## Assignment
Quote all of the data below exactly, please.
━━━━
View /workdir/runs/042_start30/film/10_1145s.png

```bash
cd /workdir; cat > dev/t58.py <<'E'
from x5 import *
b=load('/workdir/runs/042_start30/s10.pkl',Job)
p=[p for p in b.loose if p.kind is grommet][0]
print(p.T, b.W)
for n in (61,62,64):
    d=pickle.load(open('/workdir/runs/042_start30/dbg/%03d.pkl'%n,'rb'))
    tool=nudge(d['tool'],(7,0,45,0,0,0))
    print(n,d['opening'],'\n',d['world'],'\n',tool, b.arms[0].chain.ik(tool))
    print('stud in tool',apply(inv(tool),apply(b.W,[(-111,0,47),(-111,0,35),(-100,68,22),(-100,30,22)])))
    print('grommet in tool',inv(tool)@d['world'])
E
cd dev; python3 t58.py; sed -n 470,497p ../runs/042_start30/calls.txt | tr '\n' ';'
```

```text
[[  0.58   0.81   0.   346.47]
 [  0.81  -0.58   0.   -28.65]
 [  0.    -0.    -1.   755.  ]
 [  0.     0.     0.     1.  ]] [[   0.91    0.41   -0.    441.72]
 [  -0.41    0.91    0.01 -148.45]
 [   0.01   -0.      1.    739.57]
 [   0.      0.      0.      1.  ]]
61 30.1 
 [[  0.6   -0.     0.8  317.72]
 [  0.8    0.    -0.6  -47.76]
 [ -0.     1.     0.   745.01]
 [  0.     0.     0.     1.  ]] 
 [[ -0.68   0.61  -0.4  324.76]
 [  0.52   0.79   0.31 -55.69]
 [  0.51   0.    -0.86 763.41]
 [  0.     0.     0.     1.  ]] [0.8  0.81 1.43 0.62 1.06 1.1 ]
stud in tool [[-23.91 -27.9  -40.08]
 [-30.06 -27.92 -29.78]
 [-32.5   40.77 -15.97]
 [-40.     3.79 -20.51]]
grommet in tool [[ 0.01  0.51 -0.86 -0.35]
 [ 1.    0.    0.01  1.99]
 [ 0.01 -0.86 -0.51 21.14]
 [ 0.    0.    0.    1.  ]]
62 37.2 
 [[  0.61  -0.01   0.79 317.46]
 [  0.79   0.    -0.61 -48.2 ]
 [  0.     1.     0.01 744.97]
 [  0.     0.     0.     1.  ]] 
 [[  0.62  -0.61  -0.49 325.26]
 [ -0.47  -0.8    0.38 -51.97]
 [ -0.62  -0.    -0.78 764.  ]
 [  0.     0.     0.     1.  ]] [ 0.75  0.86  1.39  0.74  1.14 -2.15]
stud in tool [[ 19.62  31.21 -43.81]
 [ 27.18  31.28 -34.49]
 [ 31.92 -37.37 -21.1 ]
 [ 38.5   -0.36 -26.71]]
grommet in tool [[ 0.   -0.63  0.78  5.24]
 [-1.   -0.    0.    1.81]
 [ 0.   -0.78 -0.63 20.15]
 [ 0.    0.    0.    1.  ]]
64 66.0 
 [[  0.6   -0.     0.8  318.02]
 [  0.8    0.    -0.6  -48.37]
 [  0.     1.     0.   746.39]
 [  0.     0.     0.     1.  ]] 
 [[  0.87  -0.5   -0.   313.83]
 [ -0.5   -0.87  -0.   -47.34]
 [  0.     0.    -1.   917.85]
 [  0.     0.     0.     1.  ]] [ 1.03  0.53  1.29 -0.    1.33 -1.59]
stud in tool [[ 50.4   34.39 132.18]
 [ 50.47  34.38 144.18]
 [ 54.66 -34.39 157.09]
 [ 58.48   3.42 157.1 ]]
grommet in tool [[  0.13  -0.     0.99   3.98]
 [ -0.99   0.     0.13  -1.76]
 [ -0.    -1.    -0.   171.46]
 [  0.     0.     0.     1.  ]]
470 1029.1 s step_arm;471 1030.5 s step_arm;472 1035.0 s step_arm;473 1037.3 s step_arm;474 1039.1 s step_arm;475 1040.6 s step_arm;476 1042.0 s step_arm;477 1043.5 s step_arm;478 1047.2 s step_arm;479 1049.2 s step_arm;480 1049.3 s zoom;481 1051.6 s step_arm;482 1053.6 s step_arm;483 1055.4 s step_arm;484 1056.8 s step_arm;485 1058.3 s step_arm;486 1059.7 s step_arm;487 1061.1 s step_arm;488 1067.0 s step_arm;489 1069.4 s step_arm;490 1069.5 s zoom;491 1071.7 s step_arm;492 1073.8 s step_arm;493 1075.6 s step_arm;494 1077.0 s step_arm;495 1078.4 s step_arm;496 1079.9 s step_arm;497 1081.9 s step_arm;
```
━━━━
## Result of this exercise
View /workdir/runs/042_start30/film/10_1145s.png

```bash
cd /workdir; cat > dev/t58.py <<'E'
from x5 import *
b=load('/workdir/runs/042_start30/s10.pkl',Job)
p=[p for p in b.loose if p.kind is grommet][0]
print(p.T, b.W)
for n in (61,62,64):
    d=pickle.load(open('/workdir/runs/042_start30/dbg/%03d.pkl'%n,'rb'))
    tool=nudge(d['tool'],(7,0,45,0,0,0))
    print(n,d['opening'],'\n',d['world'],'\n',tool, b.arms[0].chain.ik(tool))
    print('stud in tool',apply(inv(tool),apply(b.W,[(-111,0,47),(-111,0,35),(-100,68,22),(-100,30,22)])))
    print('grommet in tool',inv(tool)@d['world'])
E
cd dev; python3 t58.py; sed -n 470,497p ../runs/042_start30/calls.txt | tr '\n' ';'
```

```text
[[  0.58   0.81   0.   346.47]
 [  0.81  -0.58   0.   -28.65]
 [  0.    -0.    -1.   755.  ]
 [  0.     0.     0.     1.  ]] [[   0.91    0.41   -0.    441.72]
 [  -0.41    0.91    0.01 -148.45]
 [   0.01   -0.      1.    739.57]
 [   0.      0.      0.      1.  ]]
61 30.1 
 [[  0.6   -0.     0.8  317.72]
 [  0.8    0.    -0.6  -47.76]
 [ -0.     1.     0.   745.01]
 [  0.     0.     0.     1.  ]] 
 [[ -0.68   0.61  -0.4  324.76]
 [  0.52   0.79   0.31 -55.69]
 [  0.51   0.    -0.86 763.41]
 [  0.     0.     0.     1.  ]] [0.8  0.81 1.43 0.62 1.06 1.1 ]
stud in tool [[-23.91 -27.9  -40.08]
 [-30.06 -27.92 -29.78]
 [-32.5   40.77 -15.97]
 [-40.     3.79 -20.51]]
grommet in tool [[ 0.01  0.51 -0.86 -0.35]
 [ 1.    0.    0.01  1.99]
 [ 0.01 -0.86 -0.51 21.14]
 [ 0.    0.    0.    1.  ]]
62 37.2 
 [[  0.61  -0.01   0.79 317.46]
 [  0.79   0.    -0.61 -48.2 ]
 [  0.     1.     0.01 744.97]
 [  0.     0.     0.     1.  ]] 
 [[  0.62  -0.61  -0.49 325.26]
 [ -0.47  -0.8    0.38 -51.97]
 [ -0.62  -0.    -0.78 764.  ]
 [  0.     0.     0.     1.  ]] [ 0.75  0.86  1.39  0.74  1.14 -2.15]
stud in tool [[ 19.62  31.21 -43.81]
 [ 27.18  31.28 -34.49]
 [ 31.92 -37.37 -21.1 ]
 [ 38.5   -0.36 -26.71]]
grommet in tool [[ 0.   -0.63  0.78  5.24]
 [-1.   -0.    0.    1.81]
 [ 0.   -0.78 -0.63 20.15]
 [ 0.    0.    0.    1.  ]]
64 66.0 
 [[  0.6   -0.     0.8  318.02]
 [  0.8    0.    -0.6  -48.37]
 [  0.     1.     0.   746.39]
 [  0.     0.     0.     1.  ]] 
 [[  0.87  -0.5   -0.   313.83]
 [ -0.5   -0.87  -0.   -47.34]
 [  0.     0.    -1.   917.85]
 [  0.     0.     0.     1.  ]] [ 1.03  0.53  1.29 -0.    1.33 -1.59]
stud in tool [[ 50.4   34.39 132.18]
 [ 50.47  34.38 144.18]
 [ 54.66 -34.39 157.09]
 [ 58.48   3.42 157.1 ]]
grommet in tool [[  0.13  -0.     0.99   3.98]
 [ -0.99   0.     0.13  -1.76]
 [ -0.    -1.    -0.   171.46]
 [  0.     0.     0.     1.  ]]
470 1029.1 s step_arm;471 1030.5 s step_arm;472 1035.0 s step_arm;473 1037.3 s step_arm;474 1039.1 s step_arm;475 1040.6 s step_arm;476 1042.0 s step_arm;477 1043.5 s step_arm;478 1047.2 s step_arm;479 1049.2 s step_arm;480 1049.3 s zoom;481 1051.6 s step_arm;482 1053.6 s step_arm;483 1055.4 s step_arm;484 1056.8 s step_arm;485 1058.3 s step_arm;486 1059.7 s step_arm;487 1061.1 s step_arm;488 1067.0 s step_arm;489 1069.4 s step_arm;490 1069.5 s zoom;491 1071.7 s step_arm;492 1073.8 s step_arm;493 1075.6 s step_arm;494 1077.0 s step_arm;495 1078.4 s step_arm;496 1079.9 s step_arm;497 1081.9 s step_arm;
```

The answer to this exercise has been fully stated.